Now, a comprehensive review of the literature on these empirical studies has uncovered two critical limitations in the ways most scholars use area-based data—and tools for addressing them.
The paper, by Kristi L. Allgood, PhD, a social epidemiologist with the Texas A&M University School of Public Health, and colleagues from Tufts University, the University of Michigan and the University of California-Irvine, was published in the American Journal of Epidemiology.
Using federal policy domains from the 1968 Kerner Report and its 50th anniversary update, the team identified relevant federal policies and existing indicators of structural racism in the literature.
“In short, we found that empirical studies of structural racism typically use a limited set of area-based measures, such as comparing the number of Black and white residents who are college graduates in a specific county,” Allgood said. “Our findings suggest that these may not always be the best choice, especially if researchers are considering the policy context that led to subsequent inequalities.”

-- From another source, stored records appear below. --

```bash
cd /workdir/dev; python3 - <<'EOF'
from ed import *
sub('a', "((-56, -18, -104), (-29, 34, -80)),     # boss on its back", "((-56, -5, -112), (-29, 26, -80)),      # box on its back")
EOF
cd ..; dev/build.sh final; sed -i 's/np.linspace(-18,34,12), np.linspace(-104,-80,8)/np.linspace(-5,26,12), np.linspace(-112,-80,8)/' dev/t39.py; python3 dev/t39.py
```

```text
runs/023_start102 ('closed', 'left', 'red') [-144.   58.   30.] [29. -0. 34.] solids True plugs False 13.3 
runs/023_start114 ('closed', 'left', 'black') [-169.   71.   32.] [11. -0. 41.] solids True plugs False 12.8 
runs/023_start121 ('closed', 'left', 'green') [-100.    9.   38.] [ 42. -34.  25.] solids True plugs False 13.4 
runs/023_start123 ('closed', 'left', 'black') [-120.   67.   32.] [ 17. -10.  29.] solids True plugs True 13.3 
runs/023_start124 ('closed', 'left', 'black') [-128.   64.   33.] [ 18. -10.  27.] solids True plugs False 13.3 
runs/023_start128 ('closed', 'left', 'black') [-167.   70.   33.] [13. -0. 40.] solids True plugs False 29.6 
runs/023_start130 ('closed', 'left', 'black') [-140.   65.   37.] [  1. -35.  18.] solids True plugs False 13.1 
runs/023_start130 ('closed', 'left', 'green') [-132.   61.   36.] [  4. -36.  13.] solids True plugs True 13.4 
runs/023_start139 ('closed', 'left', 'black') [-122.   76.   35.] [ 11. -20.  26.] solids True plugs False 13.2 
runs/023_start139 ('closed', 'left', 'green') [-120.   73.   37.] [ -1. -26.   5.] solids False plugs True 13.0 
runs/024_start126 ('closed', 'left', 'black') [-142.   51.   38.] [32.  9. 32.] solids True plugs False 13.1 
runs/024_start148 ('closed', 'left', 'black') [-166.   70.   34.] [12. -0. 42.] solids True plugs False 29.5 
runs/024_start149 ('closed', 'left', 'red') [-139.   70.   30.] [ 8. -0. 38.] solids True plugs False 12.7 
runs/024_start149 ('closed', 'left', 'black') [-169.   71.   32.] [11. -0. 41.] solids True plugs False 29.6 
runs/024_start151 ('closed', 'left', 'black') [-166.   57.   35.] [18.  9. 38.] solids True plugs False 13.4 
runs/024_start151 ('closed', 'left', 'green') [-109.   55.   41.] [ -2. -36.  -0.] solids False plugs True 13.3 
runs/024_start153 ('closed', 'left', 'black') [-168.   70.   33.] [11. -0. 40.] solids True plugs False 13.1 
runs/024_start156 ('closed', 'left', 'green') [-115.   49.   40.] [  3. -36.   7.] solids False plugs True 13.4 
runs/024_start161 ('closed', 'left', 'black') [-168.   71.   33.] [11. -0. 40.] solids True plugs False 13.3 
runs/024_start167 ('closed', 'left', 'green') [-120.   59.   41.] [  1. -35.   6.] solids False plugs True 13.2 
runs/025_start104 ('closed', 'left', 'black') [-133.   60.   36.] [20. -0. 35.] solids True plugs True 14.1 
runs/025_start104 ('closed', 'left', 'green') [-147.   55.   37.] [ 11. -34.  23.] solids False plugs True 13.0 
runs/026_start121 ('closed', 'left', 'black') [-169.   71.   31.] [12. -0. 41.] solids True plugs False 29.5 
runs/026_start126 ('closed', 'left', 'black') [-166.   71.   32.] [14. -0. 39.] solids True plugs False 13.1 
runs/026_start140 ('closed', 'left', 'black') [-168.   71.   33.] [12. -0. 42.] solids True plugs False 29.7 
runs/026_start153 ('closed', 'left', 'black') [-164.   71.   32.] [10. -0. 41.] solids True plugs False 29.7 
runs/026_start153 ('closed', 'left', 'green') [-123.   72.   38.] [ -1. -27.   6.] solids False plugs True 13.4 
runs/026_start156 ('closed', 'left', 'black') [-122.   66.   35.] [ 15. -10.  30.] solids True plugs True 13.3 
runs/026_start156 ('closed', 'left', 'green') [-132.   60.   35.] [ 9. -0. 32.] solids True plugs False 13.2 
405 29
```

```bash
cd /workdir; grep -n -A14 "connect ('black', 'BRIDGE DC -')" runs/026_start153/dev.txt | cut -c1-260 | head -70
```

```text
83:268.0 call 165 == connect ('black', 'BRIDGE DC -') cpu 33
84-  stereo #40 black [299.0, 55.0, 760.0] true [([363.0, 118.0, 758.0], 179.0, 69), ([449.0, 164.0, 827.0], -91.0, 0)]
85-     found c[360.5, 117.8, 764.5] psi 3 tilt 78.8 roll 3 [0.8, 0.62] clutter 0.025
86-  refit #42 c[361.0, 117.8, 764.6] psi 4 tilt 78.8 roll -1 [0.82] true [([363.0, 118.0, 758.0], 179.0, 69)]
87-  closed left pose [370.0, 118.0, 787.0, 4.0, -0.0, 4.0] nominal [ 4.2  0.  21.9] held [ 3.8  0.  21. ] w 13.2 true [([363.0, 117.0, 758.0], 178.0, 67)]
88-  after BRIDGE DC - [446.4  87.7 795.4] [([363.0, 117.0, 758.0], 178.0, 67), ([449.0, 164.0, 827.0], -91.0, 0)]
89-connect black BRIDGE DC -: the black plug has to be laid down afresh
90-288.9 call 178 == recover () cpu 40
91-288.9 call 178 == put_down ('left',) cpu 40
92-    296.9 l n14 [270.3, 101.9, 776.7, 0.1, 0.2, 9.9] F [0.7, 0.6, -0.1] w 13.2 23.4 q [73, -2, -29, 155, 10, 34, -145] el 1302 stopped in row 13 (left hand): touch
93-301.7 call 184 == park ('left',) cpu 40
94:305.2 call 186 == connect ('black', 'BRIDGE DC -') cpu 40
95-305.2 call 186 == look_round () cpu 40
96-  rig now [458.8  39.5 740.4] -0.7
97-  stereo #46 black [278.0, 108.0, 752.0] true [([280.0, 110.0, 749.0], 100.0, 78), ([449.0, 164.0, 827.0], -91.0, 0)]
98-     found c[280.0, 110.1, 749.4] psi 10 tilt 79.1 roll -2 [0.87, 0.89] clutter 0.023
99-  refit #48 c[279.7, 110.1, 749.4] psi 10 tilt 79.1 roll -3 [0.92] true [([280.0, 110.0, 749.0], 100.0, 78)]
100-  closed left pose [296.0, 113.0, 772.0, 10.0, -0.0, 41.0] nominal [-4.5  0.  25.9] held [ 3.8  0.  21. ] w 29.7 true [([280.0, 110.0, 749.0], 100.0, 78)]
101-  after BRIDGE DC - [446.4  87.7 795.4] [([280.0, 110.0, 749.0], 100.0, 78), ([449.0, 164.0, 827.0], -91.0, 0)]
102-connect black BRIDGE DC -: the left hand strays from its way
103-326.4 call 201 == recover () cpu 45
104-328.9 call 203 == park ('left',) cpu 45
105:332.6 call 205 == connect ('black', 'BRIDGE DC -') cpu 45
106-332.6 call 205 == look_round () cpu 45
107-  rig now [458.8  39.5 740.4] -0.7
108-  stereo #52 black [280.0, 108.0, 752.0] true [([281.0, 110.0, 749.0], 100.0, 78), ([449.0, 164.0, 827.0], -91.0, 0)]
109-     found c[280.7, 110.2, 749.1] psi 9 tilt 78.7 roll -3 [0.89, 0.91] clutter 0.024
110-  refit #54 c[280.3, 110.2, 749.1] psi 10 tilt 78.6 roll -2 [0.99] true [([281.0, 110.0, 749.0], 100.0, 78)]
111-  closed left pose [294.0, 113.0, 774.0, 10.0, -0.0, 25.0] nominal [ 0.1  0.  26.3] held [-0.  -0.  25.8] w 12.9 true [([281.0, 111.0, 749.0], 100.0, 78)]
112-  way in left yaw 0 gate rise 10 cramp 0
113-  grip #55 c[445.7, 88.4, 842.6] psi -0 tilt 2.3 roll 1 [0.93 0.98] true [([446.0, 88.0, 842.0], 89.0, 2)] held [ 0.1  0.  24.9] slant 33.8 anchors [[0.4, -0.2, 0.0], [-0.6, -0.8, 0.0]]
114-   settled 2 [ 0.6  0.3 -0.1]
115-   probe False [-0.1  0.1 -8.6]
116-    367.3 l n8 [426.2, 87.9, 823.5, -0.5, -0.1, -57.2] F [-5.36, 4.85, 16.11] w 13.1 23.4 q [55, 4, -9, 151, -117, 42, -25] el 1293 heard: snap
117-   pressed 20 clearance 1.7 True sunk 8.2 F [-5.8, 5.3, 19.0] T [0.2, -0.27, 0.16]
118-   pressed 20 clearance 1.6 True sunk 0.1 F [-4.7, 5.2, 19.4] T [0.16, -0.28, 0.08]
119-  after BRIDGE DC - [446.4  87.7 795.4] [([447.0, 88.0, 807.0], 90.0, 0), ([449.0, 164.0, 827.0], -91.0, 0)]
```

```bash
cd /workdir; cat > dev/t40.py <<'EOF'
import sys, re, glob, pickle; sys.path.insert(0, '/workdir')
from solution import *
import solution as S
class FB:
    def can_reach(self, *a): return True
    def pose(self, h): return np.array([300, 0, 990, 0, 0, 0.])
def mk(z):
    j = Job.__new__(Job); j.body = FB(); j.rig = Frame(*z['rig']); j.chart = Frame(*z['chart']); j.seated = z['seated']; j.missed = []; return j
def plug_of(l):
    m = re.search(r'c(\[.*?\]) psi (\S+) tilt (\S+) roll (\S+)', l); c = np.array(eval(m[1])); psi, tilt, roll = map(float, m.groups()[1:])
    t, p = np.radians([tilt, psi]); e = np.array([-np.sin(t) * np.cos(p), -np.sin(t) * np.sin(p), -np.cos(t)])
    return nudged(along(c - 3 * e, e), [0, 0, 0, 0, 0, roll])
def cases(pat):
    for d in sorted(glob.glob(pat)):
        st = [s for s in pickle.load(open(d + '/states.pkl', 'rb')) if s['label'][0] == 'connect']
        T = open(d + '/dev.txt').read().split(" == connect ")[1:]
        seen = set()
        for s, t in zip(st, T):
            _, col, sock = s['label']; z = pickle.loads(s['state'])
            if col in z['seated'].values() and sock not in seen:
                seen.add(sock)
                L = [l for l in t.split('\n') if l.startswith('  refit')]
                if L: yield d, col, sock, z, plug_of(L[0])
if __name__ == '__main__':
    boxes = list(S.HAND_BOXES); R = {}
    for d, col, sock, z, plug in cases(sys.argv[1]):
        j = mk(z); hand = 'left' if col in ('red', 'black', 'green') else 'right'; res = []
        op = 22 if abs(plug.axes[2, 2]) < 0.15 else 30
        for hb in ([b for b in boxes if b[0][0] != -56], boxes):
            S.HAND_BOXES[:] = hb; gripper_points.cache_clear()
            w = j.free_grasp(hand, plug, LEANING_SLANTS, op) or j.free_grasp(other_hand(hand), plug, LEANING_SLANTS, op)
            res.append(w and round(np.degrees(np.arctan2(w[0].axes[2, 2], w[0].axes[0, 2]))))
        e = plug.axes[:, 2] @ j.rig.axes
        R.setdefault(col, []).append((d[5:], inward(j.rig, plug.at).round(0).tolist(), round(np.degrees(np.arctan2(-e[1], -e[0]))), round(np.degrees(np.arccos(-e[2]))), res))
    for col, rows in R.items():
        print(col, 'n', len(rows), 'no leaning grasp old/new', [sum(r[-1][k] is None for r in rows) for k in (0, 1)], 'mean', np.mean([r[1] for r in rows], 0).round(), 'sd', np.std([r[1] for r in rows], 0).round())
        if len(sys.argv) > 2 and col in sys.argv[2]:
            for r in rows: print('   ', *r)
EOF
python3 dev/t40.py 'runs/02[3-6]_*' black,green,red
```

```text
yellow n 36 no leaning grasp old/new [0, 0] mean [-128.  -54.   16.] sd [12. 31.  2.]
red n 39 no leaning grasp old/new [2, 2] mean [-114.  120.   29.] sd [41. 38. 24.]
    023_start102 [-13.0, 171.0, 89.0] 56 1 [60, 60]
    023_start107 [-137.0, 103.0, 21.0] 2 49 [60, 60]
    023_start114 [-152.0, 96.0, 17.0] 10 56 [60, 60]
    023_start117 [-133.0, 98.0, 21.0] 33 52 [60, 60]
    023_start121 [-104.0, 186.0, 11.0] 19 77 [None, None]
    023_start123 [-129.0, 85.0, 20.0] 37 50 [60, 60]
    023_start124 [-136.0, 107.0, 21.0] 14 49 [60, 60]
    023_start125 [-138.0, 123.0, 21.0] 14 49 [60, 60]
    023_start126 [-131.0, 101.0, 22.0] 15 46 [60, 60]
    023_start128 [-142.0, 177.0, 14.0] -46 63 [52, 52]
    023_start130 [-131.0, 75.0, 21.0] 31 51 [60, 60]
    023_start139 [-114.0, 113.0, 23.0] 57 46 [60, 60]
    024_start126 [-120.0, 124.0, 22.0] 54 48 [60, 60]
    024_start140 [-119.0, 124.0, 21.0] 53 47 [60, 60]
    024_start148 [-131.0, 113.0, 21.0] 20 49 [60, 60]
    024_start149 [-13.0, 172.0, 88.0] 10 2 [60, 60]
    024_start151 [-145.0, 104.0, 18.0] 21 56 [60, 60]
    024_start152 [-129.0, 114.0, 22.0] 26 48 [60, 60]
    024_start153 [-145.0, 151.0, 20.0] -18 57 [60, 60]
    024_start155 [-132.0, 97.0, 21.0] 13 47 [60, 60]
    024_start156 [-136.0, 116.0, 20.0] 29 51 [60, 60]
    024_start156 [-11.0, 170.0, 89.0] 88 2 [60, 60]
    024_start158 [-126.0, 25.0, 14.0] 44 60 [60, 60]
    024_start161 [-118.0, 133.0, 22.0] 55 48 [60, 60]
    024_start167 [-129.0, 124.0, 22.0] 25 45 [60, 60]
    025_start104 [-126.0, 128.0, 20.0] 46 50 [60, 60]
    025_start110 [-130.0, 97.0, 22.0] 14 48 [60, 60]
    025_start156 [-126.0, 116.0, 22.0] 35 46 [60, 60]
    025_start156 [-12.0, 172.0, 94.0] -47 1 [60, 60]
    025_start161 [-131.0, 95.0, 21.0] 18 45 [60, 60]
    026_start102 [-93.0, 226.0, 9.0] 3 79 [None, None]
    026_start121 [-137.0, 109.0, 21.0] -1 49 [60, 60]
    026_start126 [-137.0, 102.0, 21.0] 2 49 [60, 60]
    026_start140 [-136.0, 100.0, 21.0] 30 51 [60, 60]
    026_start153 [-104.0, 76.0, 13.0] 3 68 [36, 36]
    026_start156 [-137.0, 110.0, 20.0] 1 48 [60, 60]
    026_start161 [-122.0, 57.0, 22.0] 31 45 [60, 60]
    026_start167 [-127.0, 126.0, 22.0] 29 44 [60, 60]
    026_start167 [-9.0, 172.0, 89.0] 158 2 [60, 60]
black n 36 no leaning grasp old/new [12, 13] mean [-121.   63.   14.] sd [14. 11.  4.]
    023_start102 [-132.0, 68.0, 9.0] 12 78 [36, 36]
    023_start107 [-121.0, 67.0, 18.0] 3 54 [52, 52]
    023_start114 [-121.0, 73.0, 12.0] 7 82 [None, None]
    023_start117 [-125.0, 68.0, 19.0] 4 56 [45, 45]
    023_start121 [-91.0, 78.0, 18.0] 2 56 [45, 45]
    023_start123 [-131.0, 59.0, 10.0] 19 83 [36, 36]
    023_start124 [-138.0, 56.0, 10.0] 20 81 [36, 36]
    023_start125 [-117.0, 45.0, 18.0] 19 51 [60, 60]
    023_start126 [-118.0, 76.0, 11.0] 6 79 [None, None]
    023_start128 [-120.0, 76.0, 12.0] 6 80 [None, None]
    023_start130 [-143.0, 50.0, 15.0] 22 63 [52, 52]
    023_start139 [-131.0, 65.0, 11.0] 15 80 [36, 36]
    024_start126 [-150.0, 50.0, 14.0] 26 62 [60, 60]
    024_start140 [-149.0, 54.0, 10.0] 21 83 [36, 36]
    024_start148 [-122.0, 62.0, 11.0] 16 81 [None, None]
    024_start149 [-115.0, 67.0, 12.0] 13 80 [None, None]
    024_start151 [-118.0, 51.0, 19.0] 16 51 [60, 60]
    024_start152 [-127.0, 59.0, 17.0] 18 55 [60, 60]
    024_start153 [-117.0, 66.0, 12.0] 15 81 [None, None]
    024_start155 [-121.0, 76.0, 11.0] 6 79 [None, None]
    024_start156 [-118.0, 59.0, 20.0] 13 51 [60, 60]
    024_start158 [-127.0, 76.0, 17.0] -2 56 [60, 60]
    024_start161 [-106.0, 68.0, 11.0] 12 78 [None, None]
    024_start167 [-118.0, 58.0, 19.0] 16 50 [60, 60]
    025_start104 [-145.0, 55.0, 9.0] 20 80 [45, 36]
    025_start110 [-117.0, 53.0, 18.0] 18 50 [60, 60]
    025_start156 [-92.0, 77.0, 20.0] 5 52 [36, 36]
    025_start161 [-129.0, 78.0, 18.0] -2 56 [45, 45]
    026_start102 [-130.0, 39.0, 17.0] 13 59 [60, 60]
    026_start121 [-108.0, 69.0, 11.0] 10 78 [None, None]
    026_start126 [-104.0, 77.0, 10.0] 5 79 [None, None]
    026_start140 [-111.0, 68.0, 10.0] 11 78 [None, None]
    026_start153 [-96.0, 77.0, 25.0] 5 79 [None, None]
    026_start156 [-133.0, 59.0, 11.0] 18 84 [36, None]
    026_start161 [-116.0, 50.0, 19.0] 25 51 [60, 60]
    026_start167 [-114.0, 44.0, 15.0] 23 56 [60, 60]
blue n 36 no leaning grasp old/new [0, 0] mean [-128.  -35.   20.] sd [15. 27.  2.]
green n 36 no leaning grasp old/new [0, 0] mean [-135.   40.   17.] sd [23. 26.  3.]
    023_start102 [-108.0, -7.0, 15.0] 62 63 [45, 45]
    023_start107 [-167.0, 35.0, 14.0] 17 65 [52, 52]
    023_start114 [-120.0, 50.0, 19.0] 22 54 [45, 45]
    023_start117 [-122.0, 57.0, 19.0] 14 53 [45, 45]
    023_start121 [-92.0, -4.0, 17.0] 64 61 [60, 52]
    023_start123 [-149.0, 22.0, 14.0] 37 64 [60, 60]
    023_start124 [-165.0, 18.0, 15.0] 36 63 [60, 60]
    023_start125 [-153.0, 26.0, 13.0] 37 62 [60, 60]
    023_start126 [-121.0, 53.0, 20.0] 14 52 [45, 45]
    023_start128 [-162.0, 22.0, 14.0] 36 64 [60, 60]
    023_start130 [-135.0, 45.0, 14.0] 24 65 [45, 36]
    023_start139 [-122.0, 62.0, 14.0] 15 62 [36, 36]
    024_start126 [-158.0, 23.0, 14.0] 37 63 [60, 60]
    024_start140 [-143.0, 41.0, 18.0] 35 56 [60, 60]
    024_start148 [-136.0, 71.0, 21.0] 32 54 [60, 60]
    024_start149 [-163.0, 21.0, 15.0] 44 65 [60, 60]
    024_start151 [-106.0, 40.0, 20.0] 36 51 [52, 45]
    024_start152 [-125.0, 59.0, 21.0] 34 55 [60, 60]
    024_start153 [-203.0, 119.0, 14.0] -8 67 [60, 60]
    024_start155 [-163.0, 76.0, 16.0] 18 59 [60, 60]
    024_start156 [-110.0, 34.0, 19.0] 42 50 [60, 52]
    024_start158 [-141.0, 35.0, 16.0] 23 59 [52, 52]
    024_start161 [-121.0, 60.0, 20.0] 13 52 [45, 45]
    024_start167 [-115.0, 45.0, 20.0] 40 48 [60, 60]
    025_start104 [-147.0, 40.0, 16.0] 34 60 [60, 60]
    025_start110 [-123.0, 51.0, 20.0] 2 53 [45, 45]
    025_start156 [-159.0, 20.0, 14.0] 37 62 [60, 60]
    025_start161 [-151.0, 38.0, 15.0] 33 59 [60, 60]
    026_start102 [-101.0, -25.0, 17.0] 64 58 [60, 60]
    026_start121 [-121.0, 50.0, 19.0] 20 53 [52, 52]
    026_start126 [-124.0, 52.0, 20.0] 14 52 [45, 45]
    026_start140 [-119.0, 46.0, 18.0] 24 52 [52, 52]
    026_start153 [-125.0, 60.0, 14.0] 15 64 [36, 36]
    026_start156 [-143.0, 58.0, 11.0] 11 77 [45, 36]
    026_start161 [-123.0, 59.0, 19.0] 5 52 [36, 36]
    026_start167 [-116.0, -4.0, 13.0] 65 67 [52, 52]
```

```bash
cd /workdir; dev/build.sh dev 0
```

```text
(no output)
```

Allgood said that researchers could improve area-based measures by expanding them in two ways: by explicitly communicating any links between these indicators and racist policies and by using a broader range of these indicators.
“There is often an unstated assumption that area-level racial and ethnic inequities are the result of racist policies, but showing a clear and specific link between the two removes any speculation about alternative causes, such as individual behaviors or preferences,” Allgood said. “This addition also makes the needed points of intervention easier to identify.”
Similarly, Allgood said researchers could identify the most relevant area-level indicators of structural racism by expanding the range of indicators considered.
“Most empirical research uses just a few, easily obtained area-based indicators such as the Decennial Census and the American Community Survey, but these might not capture the full extent of racial health inequities,” she said. “In addition to using other data sources, researchers could consider adding years of measurement or studying other racial and ethnic minorities.”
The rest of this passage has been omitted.